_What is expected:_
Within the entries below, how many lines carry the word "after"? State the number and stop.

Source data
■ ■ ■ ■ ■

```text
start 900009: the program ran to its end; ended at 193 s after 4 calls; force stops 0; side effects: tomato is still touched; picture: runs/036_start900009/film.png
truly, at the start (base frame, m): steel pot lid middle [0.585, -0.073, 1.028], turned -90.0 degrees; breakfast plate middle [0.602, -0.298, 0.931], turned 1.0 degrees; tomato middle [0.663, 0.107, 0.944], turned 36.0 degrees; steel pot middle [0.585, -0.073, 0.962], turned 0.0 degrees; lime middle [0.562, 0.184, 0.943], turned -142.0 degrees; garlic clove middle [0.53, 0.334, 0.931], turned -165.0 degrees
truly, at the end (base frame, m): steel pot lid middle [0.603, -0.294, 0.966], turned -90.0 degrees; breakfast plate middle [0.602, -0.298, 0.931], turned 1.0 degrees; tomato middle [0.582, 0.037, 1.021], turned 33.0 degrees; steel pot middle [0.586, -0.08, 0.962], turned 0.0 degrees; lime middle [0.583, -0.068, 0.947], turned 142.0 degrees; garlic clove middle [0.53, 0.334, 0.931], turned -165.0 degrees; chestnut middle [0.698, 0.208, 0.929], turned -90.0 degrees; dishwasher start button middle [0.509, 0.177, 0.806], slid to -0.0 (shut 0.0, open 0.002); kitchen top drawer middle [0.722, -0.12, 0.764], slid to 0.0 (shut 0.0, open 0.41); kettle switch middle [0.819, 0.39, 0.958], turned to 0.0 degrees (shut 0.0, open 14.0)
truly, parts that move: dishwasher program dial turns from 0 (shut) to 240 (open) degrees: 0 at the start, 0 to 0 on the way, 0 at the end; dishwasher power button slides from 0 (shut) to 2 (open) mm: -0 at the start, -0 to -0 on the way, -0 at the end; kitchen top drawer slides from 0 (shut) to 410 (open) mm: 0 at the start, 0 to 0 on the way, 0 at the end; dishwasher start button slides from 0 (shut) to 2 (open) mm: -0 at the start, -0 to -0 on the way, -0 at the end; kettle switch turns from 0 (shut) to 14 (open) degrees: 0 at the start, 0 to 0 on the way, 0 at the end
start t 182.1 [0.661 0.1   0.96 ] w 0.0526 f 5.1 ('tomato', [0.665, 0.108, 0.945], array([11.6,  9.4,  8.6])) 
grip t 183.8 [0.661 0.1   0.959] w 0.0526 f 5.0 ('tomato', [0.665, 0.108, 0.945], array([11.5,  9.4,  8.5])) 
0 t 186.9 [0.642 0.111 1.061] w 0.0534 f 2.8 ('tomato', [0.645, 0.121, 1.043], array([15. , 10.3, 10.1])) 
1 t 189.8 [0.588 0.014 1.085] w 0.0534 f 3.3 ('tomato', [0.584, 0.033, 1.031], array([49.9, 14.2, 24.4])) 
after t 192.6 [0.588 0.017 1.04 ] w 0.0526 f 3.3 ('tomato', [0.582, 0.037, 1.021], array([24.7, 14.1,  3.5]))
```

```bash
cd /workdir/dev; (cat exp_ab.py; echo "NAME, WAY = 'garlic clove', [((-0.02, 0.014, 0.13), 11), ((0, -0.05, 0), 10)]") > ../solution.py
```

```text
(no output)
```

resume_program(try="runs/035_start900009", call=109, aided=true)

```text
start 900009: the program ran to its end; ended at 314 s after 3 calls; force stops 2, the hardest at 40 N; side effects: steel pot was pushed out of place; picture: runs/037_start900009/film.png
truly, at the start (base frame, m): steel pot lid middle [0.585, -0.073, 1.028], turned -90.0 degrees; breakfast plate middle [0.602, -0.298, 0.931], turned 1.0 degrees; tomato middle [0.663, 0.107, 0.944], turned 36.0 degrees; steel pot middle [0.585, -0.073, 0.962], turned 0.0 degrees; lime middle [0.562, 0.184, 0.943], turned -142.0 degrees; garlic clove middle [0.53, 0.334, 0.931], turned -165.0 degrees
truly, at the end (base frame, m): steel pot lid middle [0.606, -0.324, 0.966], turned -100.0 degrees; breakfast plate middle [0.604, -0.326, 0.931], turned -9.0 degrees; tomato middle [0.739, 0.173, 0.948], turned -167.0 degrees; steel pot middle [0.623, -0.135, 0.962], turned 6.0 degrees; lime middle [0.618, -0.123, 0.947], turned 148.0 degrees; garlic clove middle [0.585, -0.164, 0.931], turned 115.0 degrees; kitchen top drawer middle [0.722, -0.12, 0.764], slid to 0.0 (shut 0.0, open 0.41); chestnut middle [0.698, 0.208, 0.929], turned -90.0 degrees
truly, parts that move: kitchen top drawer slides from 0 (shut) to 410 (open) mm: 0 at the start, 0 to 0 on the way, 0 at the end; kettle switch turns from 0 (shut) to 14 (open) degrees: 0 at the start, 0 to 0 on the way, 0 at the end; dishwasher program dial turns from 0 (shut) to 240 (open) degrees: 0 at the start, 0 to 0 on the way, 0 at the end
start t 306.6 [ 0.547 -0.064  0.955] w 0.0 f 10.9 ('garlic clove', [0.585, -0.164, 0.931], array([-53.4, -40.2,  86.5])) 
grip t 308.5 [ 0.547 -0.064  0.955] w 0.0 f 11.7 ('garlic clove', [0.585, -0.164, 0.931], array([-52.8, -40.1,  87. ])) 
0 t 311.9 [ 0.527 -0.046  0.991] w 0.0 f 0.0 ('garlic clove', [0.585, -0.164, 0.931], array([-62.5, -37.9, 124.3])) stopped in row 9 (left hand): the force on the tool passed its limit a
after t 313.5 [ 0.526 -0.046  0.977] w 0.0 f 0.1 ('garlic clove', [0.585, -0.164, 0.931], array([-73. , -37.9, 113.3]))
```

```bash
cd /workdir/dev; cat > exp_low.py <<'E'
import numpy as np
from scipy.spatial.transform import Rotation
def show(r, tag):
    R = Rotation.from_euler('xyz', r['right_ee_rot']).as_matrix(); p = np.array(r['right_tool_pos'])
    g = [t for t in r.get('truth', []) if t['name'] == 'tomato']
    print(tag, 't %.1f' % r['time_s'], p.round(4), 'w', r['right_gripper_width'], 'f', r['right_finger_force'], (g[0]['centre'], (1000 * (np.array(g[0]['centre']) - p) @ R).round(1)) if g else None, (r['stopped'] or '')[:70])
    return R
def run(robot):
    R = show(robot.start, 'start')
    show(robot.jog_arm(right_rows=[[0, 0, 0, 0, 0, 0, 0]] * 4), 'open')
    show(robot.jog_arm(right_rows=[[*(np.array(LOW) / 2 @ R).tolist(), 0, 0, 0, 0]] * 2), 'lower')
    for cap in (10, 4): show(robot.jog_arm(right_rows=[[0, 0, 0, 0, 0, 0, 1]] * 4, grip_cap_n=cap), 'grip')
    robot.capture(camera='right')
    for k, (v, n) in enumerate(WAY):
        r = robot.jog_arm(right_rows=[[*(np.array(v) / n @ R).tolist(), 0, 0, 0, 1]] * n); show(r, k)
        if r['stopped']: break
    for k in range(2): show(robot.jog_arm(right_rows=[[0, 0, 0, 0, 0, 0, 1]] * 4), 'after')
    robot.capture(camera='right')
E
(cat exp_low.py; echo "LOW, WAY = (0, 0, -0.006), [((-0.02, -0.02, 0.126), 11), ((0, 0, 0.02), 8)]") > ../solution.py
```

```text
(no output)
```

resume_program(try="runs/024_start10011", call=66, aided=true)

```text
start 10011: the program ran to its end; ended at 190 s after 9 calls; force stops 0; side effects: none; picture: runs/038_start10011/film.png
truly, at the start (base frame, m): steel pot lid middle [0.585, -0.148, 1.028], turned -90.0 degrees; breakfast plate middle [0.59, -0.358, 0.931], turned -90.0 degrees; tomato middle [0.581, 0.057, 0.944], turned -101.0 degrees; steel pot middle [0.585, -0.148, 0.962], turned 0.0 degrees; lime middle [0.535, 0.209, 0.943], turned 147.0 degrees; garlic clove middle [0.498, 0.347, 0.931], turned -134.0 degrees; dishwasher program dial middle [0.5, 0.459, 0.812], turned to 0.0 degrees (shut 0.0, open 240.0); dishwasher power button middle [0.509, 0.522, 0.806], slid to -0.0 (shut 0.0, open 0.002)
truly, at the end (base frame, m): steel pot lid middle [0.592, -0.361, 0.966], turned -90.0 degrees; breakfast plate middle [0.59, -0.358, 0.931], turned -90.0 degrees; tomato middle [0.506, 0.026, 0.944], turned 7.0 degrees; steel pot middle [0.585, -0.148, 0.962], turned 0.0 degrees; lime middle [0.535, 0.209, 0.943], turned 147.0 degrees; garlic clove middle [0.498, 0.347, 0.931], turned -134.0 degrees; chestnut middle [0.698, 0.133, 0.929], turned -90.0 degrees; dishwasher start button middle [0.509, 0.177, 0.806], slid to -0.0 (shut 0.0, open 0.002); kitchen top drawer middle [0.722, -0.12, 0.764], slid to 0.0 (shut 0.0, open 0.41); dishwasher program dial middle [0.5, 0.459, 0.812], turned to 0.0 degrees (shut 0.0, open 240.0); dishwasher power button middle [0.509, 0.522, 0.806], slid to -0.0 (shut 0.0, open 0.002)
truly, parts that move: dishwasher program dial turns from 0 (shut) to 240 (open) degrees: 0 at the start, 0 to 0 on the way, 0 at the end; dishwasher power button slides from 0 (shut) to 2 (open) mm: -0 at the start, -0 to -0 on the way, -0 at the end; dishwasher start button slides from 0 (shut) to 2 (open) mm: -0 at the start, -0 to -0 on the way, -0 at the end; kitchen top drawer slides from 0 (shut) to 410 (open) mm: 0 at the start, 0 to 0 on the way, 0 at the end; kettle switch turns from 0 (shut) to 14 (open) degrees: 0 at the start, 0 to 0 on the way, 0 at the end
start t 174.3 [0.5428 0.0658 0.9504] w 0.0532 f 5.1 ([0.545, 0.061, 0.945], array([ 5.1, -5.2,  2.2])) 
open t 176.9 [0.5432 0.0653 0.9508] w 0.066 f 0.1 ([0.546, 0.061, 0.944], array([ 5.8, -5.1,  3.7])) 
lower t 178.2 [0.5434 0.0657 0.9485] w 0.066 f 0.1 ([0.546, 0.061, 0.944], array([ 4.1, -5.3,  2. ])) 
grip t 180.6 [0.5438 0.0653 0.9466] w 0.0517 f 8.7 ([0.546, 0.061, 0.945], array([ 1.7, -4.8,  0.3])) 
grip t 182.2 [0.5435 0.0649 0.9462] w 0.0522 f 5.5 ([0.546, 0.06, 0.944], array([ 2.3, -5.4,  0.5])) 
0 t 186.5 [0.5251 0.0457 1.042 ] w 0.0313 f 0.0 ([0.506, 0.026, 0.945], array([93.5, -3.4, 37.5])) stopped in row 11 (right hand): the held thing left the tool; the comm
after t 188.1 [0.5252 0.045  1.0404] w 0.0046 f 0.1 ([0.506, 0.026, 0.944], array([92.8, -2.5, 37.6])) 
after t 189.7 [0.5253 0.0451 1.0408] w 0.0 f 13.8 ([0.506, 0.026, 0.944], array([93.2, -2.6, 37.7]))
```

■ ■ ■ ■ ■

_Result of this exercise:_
8